For reference, and to learn more about EasyList USA, EasyElement USA and ABP Tracking Filter, you can optionally go to http://easylist.adblockplus.org/
BTW, Adblock Plus also works with SeaMonkey (http://www.mozilla.org/projects/seamonkey/) & Thunderbird (http://www.mozilla.com/en-US/thunderbird/).
I Hope This Helps,
Brad
P.S.: If you add a feature that lets us download a folder full of e-mails, even if it only worked for 1 specific folder, I would definitely use it. Right now it is a major pain to save e-mails one at a time!
Posted by: Carolyn Reed | September 25, 2007 10:15 PM | (20)
I have been using Total access on my xp laptop for as long as I have had Earthlink(at least 10 years) and loved it. Now with a new Vista computer after many phone calls and hours online with a person I have learned that Vista and total Access down work, so now I have accepted using web Mail to get/send emails. I have no problem once I learned that is the way I must do for now, and all my email addresses are there, but I can't seem to get my group contact emails to work. Wondering what I am doing wrong. The groups show when I display my address listing, but don't when I enter the group name on my address to line. I am not a techi, so know there must be something I just don't know how to use. Any help is much appreciated.

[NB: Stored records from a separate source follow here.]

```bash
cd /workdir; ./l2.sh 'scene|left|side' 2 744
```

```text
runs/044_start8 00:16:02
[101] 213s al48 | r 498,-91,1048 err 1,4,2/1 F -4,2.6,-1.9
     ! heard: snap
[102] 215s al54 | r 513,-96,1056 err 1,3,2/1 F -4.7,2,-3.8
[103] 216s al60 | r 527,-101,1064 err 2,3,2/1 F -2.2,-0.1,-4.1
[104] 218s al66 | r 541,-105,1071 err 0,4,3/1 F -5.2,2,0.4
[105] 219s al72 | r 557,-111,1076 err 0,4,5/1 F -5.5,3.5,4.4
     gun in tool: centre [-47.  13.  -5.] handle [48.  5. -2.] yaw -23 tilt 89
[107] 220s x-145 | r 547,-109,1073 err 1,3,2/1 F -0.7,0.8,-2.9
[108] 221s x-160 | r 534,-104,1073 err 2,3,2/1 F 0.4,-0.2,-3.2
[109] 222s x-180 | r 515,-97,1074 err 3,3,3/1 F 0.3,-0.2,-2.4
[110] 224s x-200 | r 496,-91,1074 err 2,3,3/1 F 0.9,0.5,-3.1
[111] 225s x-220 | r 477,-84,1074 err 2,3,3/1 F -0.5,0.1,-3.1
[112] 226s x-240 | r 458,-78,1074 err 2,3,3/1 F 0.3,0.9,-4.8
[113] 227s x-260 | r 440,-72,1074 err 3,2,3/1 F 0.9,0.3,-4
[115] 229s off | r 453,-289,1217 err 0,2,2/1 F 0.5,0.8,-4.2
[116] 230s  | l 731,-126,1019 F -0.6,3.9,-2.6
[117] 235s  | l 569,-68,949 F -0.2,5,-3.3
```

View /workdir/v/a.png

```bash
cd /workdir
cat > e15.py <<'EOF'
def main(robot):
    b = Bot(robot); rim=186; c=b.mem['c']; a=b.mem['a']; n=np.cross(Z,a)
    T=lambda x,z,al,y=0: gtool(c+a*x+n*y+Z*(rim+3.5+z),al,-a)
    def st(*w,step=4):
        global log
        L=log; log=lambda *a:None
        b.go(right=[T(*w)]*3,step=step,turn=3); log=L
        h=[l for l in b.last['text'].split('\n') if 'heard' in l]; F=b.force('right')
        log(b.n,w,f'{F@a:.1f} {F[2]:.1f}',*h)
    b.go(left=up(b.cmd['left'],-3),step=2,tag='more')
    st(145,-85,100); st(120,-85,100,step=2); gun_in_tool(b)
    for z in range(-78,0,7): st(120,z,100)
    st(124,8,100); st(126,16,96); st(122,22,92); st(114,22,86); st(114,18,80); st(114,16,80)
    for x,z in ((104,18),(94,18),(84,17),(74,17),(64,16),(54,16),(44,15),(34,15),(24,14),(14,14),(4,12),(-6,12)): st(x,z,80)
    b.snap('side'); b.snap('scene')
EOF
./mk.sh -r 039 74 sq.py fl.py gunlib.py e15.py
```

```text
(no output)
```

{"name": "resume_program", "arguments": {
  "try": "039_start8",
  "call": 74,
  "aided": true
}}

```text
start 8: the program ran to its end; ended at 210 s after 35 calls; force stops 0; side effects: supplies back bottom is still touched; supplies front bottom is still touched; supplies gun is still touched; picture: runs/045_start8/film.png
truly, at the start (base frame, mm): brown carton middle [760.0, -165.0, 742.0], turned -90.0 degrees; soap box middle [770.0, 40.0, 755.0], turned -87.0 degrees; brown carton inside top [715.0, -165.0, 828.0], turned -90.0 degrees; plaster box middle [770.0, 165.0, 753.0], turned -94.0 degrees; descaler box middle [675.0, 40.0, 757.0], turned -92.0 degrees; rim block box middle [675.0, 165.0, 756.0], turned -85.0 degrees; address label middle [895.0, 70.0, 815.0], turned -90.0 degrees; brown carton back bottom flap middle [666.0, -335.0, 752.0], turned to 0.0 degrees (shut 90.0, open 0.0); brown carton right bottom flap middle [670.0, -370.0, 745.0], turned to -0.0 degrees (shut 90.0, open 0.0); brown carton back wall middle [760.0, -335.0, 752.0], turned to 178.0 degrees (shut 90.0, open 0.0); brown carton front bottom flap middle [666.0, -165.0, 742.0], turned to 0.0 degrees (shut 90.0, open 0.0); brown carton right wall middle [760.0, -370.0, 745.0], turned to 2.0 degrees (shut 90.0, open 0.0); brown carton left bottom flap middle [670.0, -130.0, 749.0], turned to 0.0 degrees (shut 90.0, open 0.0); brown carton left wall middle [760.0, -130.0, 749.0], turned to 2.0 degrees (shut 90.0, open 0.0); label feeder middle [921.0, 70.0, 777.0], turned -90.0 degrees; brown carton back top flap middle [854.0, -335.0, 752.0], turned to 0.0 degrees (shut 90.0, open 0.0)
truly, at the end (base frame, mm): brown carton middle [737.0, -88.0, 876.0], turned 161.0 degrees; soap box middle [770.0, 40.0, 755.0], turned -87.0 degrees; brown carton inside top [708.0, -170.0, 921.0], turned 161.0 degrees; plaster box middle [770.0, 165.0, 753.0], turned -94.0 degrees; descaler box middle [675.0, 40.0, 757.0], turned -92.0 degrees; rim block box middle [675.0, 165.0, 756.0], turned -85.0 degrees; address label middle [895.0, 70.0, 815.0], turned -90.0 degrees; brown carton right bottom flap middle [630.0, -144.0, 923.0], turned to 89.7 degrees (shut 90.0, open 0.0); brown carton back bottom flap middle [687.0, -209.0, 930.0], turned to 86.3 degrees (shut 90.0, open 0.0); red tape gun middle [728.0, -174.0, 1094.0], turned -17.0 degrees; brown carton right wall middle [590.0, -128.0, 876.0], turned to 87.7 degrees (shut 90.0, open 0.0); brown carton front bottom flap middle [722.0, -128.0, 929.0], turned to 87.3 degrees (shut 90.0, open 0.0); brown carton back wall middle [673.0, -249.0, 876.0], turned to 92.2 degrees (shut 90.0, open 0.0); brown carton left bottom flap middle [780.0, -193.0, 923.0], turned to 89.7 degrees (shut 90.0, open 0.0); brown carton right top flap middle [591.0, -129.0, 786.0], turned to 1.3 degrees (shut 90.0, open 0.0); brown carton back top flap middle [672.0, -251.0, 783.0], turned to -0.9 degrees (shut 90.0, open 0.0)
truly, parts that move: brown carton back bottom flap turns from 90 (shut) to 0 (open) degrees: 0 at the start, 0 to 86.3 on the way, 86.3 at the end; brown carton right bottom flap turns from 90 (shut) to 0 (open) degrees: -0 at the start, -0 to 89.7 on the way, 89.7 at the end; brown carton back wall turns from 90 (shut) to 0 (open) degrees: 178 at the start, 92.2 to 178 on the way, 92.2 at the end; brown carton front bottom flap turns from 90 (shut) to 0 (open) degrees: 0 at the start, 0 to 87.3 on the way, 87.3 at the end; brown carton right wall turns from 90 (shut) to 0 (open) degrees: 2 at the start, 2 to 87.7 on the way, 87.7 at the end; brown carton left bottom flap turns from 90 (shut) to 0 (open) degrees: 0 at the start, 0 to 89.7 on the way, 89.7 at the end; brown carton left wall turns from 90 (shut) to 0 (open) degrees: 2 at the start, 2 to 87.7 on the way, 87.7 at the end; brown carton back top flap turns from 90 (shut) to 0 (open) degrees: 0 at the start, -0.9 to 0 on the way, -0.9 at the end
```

We don't currently support just typing the Group name on the To line, but we are going to add that feature.
Email Guy
Posted by: Pat | September 26, 2007 4:18 AM | (21)
Can I somehow add my personal photos or gif files to the body of an email?
Email Guy
Posted by: Cindy | October 1, 2007 6:23 PM | (22)
INCREASE YOIR STORAGE SIZE!!! All others are up to 4GB while you only enable 400MB. Also, one can DL the inbox to another program in shot, but what about all the "SENT" emails!!! Currently, you have to do this one by one which is time consuming. And bc of that, I am running our of space.
Thanks,
Cindy
Posted by: Gwen | February 29, 2008 6:39 PM | (23)
I am great at creating folders. Now I need to delete some of them and I don't know how to do it. Do you?
Email Guy
Posted by: Peter Brooks | April 10, 2008 7:26 PM | (24)
This is a minor niggle: if you're reading the last message in a folder that has more than one message in it (and viewed with the default sort) and you opt to move that message to another folder, instead of Webmail moving the message and then going to the new last message in the folder, it always generates the error:
The message(s) that you selected does not exist any more in this folder. (The message may have expired, or you may have already moved or deleted it.)
and then throws you out of the folder into the top level view.
I guess essentially the algorithm just needs to check if it's moved the last message and then go to Previous rather than Next. I wouldn't have thought that it would be a major task to fix.